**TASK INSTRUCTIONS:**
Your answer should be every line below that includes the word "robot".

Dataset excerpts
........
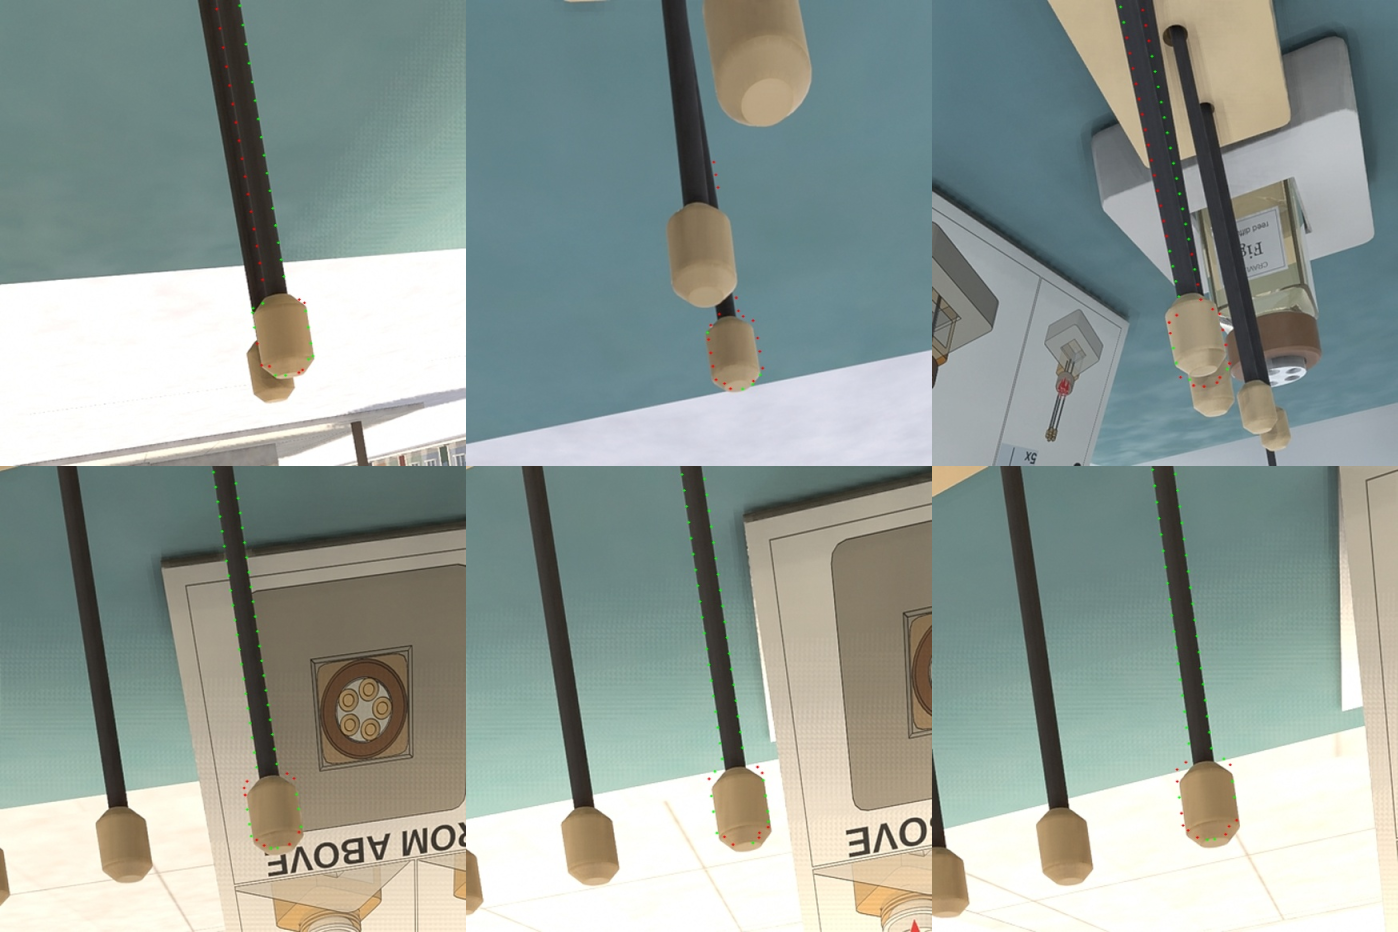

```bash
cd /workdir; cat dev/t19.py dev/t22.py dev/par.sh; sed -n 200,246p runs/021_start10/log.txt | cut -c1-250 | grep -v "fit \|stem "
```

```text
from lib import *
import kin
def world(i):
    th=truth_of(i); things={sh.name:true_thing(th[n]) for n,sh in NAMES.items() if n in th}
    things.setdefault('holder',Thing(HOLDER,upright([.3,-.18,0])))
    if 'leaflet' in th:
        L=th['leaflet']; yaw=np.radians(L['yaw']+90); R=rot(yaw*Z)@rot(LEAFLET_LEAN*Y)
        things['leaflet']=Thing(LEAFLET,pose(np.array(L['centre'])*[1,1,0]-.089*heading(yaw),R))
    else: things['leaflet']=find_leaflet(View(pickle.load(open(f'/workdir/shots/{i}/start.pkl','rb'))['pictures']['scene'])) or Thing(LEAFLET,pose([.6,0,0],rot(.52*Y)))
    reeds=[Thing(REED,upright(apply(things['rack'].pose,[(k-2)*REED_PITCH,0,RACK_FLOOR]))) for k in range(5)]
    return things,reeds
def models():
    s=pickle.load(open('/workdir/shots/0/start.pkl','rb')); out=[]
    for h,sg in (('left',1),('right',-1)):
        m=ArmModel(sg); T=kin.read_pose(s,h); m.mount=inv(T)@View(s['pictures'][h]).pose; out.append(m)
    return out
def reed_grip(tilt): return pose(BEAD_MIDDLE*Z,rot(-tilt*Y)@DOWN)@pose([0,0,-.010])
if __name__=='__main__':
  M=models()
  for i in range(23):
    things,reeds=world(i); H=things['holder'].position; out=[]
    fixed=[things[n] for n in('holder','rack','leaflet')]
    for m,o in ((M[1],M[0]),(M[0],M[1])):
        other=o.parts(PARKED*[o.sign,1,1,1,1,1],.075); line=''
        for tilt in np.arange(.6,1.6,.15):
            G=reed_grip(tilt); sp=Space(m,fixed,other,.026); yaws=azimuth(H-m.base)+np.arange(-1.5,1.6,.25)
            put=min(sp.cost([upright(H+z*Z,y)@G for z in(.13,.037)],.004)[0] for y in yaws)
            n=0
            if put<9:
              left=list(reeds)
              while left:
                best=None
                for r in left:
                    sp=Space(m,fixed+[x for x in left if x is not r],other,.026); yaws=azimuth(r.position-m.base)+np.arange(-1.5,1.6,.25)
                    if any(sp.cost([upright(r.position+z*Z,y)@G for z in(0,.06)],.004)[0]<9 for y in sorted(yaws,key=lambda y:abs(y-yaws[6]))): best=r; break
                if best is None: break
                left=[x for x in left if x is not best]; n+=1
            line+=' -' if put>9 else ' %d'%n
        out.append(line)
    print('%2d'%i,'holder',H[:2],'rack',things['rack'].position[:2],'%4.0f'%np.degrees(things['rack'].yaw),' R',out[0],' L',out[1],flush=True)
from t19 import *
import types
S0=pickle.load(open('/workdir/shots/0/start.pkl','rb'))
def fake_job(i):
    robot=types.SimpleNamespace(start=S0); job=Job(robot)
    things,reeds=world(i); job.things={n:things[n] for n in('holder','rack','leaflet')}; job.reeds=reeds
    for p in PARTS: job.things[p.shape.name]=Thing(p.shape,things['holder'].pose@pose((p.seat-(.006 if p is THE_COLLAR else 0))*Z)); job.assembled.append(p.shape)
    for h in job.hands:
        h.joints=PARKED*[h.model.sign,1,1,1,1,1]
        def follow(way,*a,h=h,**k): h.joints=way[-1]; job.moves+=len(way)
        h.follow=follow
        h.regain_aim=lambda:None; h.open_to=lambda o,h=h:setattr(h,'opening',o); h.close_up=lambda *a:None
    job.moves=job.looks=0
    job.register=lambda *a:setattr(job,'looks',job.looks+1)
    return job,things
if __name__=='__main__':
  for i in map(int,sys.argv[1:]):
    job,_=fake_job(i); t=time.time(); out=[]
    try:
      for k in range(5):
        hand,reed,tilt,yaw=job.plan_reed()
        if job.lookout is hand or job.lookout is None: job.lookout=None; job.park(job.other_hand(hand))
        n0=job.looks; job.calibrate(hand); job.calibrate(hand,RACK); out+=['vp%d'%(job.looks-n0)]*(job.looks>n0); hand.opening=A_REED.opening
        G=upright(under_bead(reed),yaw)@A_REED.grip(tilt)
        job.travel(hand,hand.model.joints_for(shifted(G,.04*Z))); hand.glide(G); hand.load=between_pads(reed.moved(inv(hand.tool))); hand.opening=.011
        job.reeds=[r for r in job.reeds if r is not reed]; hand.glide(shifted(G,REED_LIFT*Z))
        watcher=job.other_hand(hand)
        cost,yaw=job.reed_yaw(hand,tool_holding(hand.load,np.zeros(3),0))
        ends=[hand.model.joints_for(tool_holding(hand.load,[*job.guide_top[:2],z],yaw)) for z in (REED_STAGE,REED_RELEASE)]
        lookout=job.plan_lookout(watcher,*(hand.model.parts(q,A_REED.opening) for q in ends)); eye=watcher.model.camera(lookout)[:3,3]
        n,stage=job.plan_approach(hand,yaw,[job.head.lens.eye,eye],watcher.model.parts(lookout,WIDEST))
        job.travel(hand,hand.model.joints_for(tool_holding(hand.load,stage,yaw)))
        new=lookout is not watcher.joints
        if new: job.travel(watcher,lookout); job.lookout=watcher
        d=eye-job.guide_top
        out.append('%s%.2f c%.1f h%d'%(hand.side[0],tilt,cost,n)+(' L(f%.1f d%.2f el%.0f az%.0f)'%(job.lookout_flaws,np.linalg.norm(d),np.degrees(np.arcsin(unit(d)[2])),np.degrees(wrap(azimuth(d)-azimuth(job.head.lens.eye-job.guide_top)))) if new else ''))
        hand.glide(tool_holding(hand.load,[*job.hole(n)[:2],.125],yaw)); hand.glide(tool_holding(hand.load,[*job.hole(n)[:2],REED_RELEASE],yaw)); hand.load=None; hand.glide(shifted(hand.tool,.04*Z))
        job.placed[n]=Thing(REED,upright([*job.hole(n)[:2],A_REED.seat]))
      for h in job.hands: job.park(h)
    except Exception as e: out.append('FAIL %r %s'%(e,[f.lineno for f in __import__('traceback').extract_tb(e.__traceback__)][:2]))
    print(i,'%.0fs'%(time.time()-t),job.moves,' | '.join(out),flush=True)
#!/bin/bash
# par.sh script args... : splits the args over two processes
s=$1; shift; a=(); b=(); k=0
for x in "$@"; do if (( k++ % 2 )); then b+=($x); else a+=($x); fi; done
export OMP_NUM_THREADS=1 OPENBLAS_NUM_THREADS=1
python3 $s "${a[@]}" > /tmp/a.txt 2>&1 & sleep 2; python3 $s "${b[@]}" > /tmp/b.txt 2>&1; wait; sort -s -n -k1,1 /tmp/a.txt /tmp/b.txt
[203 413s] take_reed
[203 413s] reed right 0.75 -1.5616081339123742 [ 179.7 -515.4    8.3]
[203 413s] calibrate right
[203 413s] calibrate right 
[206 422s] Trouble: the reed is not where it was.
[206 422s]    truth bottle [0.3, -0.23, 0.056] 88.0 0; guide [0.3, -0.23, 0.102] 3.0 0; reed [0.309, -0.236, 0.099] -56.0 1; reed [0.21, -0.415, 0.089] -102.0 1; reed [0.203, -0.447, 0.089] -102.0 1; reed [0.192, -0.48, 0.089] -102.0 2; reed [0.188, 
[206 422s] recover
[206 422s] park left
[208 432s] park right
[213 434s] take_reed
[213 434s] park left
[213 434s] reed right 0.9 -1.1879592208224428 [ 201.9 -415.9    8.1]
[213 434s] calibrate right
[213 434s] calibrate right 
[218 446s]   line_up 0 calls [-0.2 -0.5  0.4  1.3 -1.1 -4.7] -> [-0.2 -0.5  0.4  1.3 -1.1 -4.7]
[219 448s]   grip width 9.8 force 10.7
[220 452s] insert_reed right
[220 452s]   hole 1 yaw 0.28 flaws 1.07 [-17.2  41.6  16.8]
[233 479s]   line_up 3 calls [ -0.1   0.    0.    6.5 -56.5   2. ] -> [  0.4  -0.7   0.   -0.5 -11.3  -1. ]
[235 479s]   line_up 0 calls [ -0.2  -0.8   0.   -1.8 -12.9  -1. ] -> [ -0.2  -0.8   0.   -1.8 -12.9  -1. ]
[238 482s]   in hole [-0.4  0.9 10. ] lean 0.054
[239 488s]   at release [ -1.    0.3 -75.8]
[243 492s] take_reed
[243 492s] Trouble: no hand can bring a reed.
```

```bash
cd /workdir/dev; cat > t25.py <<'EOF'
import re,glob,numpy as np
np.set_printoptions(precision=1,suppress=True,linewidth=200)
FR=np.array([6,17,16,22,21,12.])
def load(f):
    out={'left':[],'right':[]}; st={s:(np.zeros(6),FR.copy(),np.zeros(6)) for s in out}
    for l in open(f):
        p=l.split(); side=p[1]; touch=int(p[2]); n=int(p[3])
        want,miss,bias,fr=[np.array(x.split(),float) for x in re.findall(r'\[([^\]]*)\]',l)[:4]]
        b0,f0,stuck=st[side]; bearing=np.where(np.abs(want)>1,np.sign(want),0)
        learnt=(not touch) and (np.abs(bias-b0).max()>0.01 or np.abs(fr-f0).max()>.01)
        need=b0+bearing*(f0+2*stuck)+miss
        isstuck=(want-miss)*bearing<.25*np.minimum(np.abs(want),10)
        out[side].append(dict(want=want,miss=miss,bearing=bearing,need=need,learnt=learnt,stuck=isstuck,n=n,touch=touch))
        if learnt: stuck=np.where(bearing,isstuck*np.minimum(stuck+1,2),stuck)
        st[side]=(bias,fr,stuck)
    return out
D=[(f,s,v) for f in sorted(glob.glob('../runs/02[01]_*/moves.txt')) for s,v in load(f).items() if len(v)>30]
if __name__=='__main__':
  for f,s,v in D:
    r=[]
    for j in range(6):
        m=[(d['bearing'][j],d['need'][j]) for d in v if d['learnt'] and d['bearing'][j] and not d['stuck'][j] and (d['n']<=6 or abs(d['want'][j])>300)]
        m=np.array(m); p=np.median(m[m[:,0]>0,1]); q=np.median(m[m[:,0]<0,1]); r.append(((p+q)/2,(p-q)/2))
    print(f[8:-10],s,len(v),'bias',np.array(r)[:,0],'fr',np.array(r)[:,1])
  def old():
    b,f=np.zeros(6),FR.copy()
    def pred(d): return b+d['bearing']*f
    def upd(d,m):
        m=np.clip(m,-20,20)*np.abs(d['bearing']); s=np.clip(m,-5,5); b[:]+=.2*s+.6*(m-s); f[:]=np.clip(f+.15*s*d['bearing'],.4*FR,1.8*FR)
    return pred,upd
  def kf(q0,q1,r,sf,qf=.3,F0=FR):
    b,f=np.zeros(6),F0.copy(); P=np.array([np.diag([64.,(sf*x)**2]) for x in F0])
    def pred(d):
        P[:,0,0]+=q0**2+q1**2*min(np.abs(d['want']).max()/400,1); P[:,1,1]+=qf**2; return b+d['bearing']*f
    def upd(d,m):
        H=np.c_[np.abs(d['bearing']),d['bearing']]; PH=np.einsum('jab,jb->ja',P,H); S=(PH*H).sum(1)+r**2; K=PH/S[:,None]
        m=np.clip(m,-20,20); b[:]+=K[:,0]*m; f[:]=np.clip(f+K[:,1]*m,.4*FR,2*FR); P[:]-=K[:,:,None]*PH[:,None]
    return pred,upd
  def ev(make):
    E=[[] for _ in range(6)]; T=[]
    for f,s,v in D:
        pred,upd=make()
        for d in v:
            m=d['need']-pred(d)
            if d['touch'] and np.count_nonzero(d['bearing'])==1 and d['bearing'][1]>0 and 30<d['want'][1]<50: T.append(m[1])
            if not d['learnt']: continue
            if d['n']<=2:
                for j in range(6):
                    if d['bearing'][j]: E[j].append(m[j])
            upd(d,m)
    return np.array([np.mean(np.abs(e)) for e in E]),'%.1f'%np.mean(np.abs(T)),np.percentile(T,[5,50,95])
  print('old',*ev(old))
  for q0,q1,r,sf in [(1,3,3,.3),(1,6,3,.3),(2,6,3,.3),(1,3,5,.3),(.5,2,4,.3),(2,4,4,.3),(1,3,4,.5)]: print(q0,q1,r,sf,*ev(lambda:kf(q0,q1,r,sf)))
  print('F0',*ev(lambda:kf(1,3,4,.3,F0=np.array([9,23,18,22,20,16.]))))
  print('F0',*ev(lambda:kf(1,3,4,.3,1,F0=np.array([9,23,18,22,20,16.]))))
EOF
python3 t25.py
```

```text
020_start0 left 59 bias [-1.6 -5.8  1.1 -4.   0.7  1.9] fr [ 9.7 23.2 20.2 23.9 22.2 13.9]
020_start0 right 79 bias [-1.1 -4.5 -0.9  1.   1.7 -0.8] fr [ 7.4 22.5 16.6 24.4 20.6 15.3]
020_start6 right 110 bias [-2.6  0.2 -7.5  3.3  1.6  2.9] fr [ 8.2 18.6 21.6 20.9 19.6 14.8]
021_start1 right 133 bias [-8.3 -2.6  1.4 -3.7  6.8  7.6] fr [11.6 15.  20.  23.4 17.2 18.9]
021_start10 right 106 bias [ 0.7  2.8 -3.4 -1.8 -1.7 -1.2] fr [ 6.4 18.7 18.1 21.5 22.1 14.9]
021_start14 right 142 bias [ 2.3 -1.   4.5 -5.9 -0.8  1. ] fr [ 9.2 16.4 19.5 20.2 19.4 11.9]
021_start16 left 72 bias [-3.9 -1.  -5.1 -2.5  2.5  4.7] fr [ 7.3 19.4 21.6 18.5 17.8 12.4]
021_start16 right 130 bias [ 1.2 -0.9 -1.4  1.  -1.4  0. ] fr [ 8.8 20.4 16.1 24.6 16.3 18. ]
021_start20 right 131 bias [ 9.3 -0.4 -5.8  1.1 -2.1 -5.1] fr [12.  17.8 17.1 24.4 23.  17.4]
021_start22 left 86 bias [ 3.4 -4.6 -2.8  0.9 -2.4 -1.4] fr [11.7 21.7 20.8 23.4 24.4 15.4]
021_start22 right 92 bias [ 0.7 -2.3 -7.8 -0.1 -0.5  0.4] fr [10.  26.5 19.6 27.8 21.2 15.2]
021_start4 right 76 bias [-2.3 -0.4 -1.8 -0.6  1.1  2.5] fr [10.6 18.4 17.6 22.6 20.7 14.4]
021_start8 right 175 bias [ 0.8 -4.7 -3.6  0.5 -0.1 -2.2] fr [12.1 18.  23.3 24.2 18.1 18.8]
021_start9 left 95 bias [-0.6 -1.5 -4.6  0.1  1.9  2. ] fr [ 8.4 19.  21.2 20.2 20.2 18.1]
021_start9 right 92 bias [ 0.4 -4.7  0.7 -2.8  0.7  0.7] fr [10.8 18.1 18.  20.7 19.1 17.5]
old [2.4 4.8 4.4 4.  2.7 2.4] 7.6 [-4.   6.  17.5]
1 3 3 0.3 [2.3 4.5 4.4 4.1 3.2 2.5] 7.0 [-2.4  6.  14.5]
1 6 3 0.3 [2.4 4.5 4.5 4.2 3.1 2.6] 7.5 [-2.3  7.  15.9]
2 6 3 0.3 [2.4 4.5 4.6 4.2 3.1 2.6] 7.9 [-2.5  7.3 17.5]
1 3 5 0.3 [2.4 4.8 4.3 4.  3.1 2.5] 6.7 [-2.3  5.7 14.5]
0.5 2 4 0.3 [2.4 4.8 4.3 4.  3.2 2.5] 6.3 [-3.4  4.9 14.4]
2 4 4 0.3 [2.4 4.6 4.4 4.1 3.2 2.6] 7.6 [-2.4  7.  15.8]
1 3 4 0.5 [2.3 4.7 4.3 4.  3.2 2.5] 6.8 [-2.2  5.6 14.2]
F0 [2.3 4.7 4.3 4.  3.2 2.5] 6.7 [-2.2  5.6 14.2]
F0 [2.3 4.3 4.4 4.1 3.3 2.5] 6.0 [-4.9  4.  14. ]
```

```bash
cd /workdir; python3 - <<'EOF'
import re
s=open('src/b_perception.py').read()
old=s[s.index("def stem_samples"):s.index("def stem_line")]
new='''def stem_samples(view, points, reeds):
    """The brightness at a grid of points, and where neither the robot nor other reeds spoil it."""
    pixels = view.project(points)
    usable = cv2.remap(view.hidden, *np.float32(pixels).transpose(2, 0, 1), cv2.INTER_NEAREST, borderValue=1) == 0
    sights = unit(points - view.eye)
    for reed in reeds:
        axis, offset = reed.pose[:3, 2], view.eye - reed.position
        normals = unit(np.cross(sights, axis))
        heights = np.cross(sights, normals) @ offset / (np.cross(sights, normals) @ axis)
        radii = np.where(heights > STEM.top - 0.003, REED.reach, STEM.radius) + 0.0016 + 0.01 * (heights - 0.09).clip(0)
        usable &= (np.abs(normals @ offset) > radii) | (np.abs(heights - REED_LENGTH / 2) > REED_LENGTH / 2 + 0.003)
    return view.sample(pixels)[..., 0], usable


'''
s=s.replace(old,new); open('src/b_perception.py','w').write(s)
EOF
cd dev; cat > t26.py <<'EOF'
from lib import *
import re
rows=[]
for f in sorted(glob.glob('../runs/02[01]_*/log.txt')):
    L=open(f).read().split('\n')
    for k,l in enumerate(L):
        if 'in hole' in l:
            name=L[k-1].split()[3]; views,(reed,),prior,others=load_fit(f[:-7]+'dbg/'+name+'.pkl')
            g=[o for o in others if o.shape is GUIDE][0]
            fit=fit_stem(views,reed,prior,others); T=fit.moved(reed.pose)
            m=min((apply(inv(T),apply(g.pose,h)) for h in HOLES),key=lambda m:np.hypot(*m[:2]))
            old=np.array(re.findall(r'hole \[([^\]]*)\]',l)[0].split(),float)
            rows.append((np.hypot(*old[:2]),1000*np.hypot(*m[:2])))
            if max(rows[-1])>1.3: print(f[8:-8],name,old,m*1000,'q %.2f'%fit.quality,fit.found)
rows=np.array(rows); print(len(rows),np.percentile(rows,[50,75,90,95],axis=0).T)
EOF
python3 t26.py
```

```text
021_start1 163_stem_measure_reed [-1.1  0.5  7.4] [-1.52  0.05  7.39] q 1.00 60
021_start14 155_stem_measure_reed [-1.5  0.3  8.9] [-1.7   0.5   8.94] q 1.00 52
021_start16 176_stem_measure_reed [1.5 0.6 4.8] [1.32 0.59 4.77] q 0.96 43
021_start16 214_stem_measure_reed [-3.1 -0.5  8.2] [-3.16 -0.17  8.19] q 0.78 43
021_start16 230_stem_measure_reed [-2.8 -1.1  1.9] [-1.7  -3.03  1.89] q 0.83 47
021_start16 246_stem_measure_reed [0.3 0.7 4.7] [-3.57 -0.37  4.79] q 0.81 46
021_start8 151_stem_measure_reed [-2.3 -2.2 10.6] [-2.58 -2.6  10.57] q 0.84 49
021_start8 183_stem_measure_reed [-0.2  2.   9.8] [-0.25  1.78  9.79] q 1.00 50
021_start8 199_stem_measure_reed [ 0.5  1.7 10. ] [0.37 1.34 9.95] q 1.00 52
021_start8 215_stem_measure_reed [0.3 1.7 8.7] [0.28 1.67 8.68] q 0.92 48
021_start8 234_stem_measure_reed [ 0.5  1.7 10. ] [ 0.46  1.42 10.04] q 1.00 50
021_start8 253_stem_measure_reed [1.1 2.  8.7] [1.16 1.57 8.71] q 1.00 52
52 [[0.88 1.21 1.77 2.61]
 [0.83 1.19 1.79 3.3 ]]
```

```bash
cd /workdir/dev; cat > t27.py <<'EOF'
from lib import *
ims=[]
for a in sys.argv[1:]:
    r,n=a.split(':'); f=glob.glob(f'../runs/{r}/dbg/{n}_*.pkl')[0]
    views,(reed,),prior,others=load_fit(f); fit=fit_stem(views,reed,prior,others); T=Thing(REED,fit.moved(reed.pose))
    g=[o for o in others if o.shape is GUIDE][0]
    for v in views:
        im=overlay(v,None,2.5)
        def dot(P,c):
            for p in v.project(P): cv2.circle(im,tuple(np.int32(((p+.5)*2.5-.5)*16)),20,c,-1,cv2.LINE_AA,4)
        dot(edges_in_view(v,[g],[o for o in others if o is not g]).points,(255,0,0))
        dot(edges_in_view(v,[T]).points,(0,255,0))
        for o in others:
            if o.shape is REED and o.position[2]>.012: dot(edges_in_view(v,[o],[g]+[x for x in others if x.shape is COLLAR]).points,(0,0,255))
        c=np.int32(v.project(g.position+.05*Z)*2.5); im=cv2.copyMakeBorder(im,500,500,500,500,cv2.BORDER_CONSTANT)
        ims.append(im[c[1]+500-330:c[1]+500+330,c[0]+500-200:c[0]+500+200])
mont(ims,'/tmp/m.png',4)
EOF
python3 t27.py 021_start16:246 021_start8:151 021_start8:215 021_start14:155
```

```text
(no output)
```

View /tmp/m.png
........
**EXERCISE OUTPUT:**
    robot=types.SimpleNamespace(start=S0); job=Job(robot)
    """The brightness at a grid of points, and where neither the robot nor other reeds spoil it."""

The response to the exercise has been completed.